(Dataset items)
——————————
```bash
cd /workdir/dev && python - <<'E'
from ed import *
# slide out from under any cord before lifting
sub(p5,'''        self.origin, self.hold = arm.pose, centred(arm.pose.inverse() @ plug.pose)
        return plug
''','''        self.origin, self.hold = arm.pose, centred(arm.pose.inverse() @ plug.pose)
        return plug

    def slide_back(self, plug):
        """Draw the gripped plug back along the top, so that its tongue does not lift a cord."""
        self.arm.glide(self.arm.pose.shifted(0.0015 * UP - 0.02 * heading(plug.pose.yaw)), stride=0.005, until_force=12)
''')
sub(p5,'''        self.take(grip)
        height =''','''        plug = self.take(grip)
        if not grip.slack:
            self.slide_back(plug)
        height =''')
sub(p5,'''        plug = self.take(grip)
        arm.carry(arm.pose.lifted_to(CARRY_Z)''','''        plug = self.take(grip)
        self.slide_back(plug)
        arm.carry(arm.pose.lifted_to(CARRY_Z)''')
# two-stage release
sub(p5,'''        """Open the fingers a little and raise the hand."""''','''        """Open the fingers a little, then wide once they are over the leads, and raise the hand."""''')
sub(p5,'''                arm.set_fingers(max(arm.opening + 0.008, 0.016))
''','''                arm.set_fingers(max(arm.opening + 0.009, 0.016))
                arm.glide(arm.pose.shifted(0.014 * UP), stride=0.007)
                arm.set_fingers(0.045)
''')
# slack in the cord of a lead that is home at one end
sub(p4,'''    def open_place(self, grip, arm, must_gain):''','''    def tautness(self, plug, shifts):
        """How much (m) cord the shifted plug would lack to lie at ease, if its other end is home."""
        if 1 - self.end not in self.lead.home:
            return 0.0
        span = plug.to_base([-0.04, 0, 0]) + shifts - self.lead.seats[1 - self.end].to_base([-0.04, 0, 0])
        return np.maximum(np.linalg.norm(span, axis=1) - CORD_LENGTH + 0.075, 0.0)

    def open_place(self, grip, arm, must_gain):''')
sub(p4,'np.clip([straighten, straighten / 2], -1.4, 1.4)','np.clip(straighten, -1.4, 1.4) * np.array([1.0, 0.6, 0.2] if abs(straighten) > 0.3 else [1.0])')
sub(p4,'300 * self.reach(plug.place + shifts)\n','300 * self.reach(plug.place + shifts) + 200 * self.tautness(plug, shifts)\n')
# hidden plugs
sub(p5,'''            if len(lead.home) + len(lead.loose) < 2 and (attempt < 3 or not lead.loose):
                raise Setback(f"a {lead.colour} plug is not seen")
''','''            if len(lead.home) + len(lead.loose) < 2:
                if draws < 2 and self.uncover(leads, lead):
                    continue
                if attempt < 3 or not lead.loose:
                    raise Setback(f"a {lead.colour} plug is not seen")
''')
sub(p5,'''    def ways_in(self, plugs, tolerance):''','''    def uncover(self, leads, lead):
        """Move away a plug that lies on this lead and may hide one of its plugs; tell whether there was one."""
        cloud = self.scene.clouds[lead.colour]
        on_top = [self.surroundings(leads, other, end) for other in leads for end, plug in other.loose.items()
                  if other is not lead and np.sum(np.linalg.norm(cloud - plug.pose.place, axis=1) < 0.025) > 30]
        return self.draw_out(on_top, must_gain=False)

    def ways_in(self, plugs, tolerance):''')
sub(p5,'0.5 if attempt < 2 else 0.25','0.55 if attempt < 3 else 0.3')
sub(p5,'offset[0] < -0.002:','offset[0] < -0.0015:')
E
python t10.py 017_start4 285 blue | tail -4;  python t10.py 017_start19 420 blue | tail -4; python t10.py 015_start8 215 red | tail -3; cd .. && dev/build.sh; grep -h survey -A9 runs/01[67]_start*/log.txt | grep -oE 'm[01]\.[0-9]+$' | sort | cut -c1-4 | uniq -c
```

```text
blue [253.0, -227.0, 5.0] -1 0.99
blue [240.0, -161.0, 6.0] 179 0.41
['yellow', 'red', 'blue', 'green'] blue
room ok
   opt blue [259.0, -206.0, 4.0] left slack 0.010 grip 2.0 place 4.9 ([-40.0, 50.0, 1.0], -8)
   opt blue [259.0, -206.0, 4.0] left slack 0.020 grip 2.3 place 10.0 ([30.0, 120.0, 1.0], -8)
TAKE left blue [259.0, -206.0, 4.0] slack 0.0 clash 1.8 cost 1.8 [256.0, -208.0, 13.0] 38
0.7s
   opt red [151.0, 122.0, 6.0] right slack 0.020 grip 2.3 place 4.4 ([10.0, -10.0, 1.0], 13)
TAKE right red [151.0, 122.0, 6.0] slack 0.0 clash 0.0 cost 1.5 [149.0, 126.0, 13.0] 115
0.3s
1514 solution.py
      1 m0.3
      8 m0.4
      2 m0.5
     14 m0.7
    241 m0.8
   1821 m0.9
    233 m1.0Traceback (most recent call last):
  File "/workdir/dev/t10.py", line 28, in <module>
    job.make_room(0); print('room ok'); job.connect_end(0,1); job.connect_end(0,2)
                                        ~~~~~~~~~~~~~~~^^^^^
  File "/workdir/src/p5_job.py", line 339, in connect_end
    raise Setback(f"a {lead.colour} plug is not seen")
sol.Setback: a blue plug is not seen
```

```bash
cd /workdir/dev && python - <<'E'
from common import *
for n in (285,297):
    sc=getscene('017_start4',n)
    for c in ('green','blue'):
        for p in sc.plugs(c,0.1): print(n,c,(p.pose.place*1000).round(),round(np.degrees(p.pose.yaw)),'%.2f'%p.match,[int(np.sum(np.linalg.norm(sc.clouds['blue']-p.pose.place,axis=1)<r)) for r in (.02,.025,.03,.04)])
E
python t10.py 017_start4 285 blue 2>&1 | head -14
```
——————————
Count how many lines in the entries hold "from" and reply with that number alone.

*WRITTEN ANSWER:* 3